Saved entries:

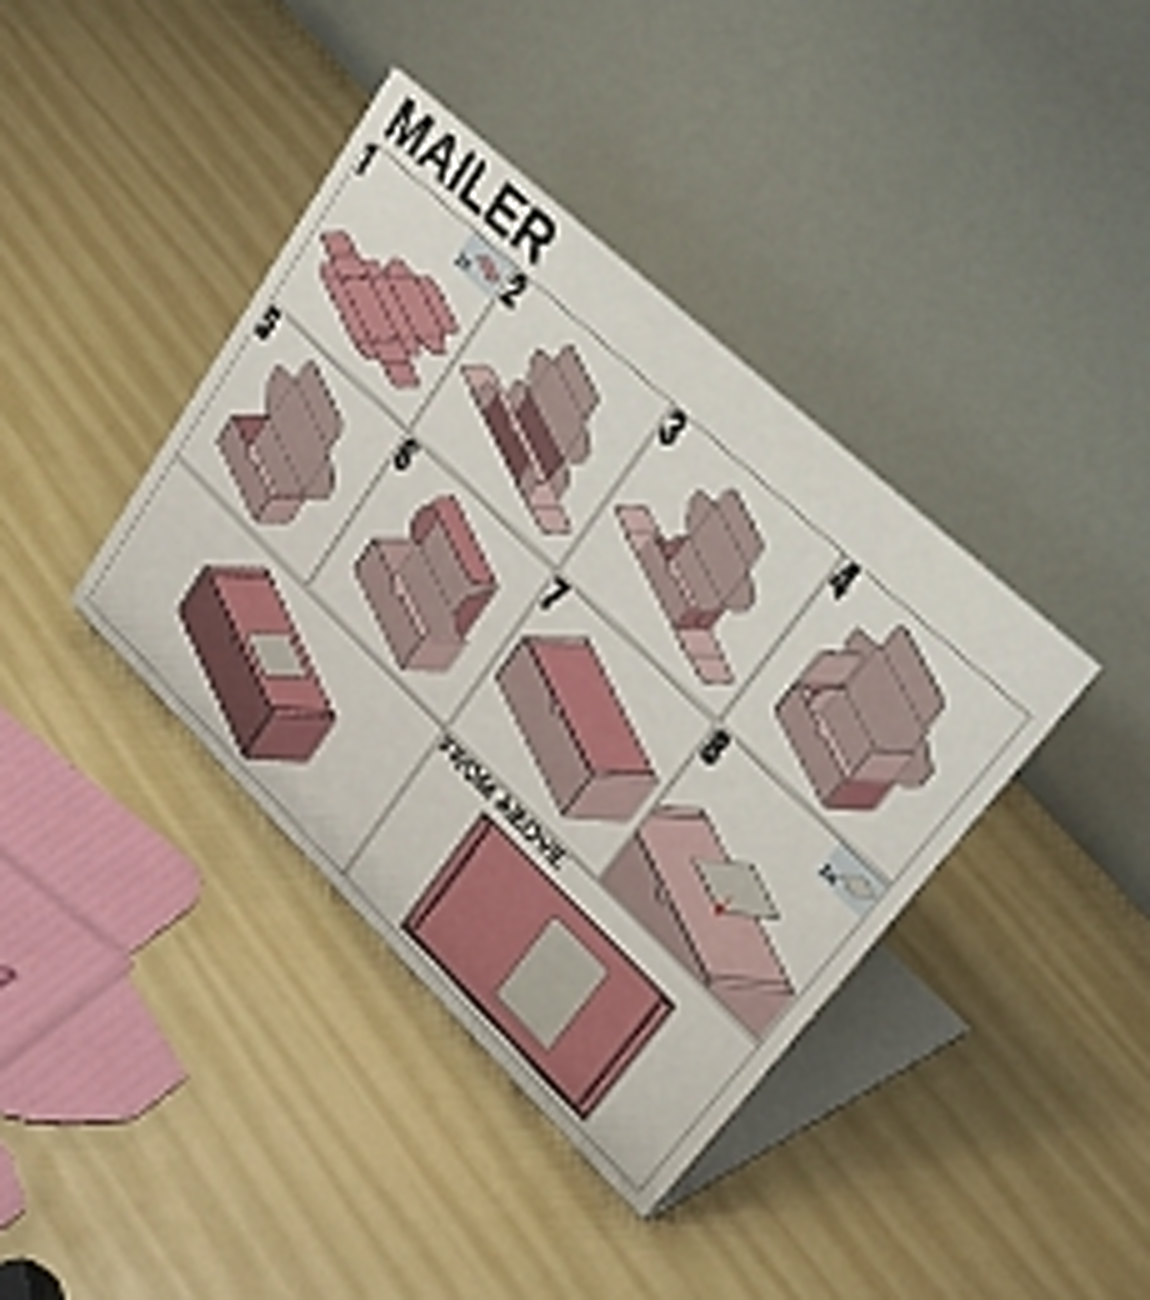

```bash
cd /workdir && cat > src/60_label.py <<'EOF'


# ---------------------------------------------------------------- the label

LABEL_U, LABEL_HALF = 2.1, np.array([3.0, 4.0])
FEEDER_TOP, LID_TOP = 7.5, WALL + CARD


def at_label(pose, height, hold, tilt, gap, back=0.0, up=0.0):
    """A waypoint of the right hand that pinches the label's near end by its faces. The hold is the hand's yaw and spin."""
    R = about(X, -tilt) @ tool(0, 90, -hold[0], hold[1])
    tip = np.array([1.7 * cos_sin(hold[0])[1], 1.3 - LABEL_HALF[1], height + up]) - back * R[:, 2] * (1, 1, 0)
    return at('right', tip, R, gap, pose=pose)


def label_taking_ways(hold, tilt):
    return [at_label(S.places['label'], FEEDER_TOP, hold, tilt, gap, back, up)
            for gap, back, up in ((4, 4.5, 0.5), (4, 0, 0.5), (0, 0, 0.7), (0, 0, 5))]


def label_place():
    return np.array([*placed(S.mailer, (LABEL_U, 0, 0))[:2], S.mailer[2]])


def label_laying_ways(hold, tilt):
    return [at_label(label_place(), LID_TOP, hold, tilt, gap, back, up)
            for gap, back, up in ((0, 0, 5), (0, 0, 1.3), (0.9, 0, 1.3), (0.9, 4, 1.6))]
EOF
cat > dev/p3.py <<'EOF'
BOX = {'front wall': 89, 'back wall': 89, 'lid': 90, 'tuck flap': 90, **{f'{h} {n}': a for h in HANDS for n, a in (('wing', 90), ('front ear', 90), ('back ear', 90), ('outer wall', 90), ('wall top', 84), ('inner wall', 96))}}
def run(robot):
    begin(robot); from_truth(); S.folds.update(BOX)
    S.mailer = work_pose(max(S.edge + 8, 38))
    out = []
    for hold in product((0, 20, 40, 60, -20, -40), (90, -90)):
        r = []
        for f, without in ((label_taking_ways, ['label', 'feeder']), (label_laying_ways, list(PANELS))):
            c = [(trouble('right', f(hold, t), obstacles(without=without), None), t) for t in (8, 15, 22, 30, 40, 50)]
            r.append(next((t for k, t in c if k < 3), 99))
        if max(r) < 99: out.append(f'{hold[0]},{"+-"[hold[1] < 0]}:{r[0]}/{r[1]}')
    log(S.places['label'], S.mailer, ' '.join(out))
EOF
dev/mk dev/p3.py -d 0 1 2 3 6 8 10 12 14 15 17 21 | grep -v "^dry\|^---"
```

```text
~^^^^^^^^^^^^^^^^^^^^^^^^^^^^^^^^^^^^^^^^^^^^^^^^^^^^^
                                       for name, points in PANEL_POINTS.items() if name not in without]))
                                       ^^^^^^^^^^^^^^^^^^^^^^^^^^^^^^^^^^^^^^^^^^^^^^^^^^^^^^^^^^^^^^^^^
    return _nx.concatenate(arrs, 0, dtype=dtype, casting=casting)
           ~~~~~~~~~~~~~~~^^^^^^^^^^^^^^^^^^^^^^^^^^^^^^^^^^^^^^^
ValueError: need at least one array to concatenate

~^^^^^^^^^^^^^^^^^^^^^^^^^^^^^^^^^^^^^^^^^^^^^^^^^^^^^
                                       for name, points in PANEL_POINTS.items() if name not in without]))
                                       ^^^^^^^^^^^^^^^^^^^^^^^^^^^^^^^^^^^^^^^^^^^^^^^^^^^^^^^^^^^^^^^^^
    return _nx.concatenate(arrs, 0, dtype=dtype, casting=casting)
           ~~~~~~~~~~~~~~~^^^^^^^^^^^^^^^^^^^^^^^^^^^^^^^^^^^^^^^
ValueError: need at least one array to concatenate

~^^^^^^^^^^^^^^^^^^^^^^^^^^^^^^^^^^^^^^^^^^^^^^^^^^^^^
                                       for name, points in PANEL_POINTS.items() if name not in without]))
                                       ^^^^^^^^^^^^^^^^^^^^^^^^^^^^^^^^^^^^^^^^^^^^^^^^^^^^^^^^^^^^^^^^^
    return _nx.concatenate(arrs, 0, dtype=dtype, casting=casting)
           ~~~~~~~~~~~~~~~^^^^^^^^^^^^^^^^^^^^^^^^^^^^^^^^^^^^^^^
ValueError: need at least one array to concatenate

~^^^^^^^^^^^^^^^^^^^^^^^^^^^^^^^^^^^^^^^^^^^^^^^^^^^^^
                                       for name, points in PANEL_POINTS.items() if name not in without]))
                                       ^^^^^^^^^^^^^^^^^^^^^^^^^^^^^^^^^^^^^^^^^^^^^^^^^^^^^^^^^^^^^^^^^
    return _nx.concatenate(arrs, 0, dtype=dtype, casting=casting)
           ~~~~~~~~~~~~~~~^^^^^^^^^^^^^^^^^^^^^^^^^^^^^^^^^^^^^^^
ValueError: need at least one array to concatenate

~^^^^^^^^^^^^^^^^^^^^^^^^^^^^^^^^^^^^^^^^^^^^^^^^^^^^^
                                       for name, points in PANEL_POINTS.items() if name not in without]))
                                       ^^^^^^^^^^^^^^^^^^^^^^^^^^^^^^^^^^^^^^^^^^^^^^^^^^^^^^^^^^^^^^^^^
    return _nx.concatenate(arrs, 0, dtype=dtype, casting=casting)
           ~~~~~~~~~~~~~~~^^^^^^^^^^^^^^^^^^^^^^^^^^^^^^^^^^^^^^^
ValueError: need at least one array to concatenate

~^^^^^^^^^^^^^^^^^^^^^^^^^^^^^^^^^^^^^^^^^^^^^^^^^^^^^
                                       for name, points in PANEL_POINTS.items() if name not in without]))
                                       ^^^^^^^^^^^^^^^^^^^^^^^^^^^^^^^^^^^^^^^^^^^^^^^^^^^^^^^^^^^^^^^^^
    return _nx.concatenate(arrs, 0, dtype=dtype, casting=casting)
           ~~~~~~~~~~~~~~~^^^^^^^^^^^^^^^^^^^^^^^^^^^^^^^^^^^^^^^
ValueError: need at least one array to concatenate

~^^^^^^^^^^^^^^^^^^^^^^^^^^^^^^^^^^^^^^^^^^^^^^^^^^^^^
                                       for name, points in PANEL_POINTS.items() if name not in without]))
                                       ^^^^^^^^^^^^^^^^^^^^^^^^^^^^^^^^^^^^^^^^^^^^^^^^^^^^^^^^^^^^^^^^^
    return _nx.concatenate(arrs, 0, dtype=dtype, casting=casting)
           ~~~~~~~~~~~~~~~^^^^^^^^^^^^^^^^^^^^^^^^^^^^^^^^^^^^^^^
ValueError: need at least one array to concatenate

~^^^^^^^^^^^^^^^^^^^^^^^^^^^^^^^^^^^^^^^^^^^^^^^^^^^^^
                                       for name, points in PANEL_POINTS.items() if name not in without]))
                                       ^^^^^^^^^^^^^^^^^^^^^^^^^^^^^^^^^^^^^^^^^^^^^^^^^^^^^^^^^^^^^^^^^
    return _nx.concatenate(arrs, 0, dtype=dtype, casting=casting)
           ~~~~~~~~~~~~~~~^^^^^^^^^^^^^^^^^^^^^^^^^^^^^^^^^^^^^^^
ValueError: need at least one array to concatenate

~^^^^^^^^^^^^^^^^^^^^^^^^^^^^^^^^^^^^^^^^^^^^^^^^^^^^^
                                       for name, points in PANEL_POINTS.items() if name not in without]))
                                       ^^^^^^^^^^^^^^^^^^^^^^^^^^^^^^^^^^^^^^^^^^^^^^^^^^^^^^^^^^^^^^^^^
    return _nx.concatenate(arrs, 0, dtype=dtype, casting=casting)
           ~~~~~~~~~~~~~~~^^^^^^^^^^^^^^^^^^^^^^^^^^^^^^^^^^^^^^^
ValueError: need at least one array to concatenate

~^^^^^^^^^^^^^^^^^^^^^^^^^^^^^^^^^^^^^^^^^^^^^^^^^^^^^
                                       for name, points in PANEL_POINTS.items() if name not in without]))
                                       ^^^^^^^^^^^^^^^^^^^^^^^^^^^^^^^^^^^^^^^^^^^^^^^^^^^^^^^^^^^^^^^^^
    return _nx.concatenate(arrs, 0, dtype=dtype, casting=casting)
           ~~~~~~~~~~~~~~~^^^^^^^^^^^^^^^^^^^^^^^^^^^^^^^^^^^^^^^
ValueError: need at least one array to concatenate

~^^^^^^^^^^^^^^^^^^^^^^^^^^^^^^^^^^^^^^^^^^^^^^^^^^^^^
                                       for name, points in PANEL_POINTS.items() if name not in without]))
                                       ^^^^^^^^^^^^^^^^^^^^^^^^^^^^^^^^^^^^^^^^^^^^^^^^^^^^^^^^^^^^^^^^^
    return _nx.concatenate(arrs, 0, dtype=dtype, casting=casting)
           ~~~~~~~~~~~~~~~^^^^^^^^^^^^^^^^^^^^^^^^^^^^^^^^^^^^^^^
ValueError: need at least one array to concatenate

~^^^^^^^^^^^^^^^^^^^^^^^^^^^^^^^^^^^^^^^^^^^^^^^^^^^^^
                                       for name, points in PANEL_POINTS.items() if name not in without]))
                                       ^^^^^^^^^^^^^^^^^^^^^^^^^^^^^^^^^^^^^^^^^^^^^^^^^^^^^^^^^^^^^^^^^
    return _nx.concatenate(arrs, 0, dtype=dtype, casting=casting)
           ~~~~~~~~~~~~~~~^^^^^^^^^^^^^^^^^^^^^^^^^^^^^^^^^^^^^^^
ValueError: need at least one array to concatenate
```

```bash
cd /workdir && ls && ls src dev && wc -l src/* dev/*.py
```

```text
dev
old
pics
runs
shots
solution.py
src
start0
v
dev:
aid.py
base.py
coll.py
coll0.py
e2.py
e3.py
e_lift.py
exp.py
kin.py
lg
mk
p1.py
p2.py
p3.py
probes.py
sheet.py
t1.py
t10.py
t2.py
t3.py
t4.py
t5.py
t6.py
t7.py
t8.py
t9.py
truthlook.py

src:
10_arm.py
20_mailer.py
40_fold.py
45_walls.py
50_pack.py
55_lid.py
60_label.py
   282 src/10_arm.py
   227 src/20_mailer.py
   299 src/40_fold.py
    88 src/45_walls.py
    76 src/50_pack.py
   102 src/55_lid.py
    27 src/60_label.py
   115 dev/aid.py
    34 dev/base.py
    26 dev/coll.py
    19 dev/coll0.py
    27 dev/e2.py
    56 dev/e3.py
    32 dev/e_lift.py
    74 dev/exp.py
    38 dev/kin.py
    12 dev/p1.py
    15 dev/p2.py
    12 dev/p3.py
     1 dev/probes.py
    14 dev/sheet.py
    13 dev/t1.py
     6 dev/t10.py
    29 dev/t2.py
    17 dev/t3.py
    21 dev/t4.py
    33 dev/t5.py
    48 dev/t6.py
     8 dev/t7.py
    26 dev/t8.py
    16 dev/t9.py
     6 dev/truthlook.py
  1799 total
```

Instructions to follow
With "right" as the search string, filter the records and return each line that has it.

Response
    """A waypoint of the right hand that pinches the label's near end by its faces. The hold is the hand's yaw and spin."""
    return at('right', tip, R, gap, pose=pose)
            c = [(trouble('right', f(hold, t), obstacles(without=without), None), t) for t in (8, 15, 22, 30, 40, 50)]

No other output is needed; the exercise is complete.